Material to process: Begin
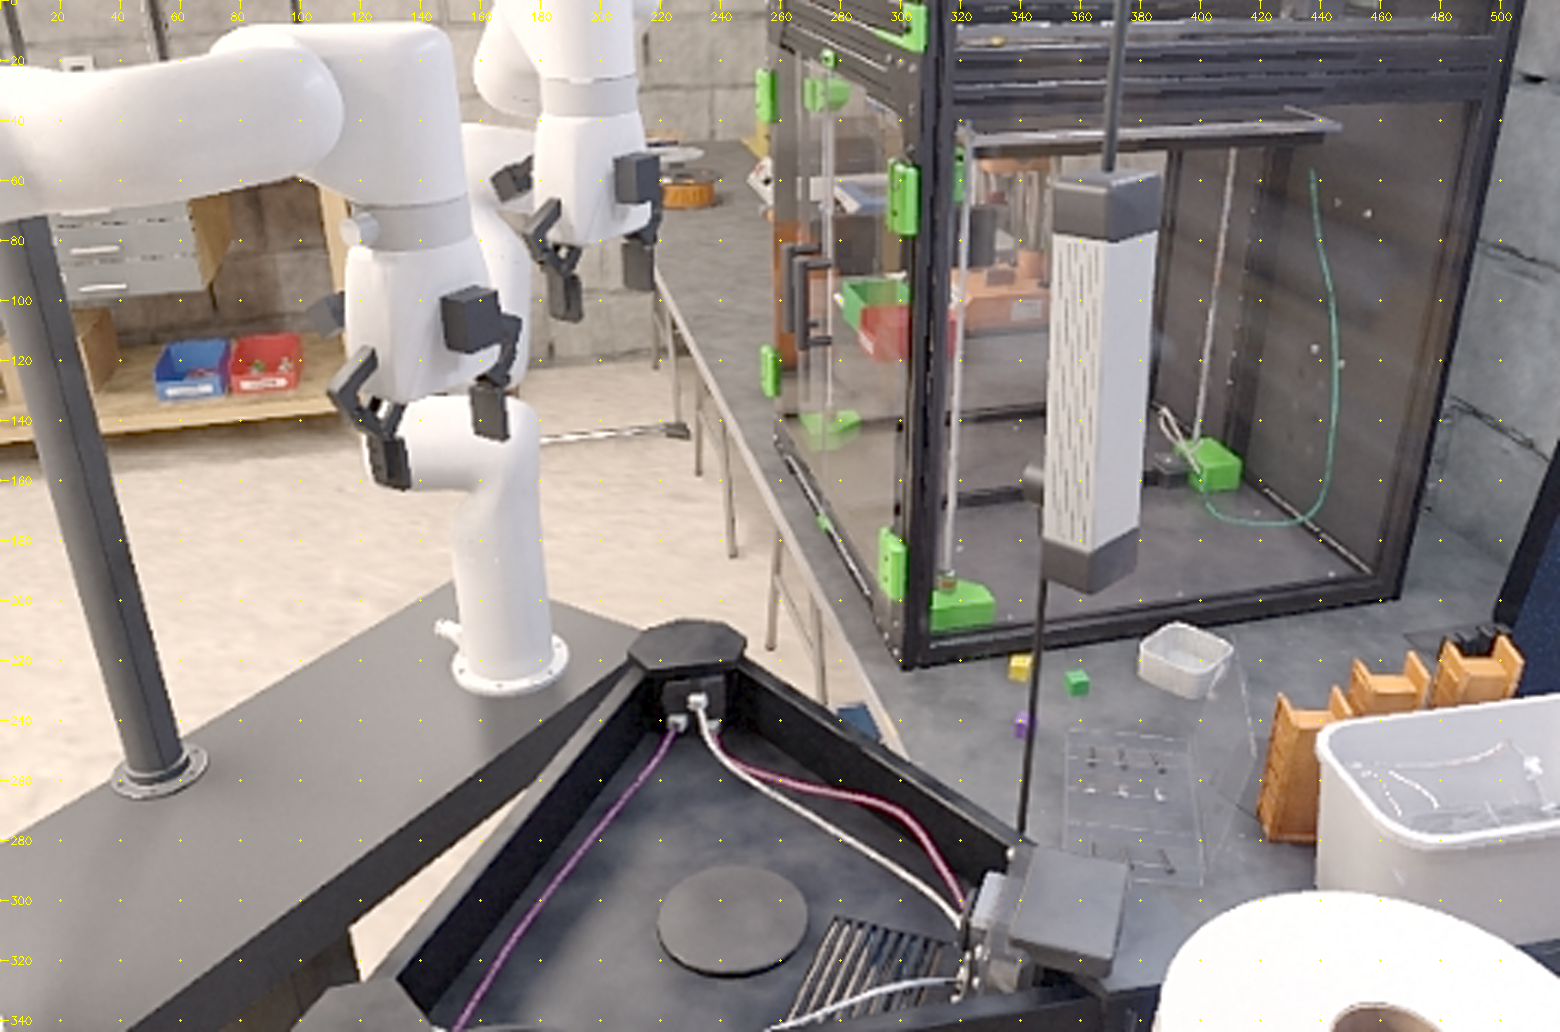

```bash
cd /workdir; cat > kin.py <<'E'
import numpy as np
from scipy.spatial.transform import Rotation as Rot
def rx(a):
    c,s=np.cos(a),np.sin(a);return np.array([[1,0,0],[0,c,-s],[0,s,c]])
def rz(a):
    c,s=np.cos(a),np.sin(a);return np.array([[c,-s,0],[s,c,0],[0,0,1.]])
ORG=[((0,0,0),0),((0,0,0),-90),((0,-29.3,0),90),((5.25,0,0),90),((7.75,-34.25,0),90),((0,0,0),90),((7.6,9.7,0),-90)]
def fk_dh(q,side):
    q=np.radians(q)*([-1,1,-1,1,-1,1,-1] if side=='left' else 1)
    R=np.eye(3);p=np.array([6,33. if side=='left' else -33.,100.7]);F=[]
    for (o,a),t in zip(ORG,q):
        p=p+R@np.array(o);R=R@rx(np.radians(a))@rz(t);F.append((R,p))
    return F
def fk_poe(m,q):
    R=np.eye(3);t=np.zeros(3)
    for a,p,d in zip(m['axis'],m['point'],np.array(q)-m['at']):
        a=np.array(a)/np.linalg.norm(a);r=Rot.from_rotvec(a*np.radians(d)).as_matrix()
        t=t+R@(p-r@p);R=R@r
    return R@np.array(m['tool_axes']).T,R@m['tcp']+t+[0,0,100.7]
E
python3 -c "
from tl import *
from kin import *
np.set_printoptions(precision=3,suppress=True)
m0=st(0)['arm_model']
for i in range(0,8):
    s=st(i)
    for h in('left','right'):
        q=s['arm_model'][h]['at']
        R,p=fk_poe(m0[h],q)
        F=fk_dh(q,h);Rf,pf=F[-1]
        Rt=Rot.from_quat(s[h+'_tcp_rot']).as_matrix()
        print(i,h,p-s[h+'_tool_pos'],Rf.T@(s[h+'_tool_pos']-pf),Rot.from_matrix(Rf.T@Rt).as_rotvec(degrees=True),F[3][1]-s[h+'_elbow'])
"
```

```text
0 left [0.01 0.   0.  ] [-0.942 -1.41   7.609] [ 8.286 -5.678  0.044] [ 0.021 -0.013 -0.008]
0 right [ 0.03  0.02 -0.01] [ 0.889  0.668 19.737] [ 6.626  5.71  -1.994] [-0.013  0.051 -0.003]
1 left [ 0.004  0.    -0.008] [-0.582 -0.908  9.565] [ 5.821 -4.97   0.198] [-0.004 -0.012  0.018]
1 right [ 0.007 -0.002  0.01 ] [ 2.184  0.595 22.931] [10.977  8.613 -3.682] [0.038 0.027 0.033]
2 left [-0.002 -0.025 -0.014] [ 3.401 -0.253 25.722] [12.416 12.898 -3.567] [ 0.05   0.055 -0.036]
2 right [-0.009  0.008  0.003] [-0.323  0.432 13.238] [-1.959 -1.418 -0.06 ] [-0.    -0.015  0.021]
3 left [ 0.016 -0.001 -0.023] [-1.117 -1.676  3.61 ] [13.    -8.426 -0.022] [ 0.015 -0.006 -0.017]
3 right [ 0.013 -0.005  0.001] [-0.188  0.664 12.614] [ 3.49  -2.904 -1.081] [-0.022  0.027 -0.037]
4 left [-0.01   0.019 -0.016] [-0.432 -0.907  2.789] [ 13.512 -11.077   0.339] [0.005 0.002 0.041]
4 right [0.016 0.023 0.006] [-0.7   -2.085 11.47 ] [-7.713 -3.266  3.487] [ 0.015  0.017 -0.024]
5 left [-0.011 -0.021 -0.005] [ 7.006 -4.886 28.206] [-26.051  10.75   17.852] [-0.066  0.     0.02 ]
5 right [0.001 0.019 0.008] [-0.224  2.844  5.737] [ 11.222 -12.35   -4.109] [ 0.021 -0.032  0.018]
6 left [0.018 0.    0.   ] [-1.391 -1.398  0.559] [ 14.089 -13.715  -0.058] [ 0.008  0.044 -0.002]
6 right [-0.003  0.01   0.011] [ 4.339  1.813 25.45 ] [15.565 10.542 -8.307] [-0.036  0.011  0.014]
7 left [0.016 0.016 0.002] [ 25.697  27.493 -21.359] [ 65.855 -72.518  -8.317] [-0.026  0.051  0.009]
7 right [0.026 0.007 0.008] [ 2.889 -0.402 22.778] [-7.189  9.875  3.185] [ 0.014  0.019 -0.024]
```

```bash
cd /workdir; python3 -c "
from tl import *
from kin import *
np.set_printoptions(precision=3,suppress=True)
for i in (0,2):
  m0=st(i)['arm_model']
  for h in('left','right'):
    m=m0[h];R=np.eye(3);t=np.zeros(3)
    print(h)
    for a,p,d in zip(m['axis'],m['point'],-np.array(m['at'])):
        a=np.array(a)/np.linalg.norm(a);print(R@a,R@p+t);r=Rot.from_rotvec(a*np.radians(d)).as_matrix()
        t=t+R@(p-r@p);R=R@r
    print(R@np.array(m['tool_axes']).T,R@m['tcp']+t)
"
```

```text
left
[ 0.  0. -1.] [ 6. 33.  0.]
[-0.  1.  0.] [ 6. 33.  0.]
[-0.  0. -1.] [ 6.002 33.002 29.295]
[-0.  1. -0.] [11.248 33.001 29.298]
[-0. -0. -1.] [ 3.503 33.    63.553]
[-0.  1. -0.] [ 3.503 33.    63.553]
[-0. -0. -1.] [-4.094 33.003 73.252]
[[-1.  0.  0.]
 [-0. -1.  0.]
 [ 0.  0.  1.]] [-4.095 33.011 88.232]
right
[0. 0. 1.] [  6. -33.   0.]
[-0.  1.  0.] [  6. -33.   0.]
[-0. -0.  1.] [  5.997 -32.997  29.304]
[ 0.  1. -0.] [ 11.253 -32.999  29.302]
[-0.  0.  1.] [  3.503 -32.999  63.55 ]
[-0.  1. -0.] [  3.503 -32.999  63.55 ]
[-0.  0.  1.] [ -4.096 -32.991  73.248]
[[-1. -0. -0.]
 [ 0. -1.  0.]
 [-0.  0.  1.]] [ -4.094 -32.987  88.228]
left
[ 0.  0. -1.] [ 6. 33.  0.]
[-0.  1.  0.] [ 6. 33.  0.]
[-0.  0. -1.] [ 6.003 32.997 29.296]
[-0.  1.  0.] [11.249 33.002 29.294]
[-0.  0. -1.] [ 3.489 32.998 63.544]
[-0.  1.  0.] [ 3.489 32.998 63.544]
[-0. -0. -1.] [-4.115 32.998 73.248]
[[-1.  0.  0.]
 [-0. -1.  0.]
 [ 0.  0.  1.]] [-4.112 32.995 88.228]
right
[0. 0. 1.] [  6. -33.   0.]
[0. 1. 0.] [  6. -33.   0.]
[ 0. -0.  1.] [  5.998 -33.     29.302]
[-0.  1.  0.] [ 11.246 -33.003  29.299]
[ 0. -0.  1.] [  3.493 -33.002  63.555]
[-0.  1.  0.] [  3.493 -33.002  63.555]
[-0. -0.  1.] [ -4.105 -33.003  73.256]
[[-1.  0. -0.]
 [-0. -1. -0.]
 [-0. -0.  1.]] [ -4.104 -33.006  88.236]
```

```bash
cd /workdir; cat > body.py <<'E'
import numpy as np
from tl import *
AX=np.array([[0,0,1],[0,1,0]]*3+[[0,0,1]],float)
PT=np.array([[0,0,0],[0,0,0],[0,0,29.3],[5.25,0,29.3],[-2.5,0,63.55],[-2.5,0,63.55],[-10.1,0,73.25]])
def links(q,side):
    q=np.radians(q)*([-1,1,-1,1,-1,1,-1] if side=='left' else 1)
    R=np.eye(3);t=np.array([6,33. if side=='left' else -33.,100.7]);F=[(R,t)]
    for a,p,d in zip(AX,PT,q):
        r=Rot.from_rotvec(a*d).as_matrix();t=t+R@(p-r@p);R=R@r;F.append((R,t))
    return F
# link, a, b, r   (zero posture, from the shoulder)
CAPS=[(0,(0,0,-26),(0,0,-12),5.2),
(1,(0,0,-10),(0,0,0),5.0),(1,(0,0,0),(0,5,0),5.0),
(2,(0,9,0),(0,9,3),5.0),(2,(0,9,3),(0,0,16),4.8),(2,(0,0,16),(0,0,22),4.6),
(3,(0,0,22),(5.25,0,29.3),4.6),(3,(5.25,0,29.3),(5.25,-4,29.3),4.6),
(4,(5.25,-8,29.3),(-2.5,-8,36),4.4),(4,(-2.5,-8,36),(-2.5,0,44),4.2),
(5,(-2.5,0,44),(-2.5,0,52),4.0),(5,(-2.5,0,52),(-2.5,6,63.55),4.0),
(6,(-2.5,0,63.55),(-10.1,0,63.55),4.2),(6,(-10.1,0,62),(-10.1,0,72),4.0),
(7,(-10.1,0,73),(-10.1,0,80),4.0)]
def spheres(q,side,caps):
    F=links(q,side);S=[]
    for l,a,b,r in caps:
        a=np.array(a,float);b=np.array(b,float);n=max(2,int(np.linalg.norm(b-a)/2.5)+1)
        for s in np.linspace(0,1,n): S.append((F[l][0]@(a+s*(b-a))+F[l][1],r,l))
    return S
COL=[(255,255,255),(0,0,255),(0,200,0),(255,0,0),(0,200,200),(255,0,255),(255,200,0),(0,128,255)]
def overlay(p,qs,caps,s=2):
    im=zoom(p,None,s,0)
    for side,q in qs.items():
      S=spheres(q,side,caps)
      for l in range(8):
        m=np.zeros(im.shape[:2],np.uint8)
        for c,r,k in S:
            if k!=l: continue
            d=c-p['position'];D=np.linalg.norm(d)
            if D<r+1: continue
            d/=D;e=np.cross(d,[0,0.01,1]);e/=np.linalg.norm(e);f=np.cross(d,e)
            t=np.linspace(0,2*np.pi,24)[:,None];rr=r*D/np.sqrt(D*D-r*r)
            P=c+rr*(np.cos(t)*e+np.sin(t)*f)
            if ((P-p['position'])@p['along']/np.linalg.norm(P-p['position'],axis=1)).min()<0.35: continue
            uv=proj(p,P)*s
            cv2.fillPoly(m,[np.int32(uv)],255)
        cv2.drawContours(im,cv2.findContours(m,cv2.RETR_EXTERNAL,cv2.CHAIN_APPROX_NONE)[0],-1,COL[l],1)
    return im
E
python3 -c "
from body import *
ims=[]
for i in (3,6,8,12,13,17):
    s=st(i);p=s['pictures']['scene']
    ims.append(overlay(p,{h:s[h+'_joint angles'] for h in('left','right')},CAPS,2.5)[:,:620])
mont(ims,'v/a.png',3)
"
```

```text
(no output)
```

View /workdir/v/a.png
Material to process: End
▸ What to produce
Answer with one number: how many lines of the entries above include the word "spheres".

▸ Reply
2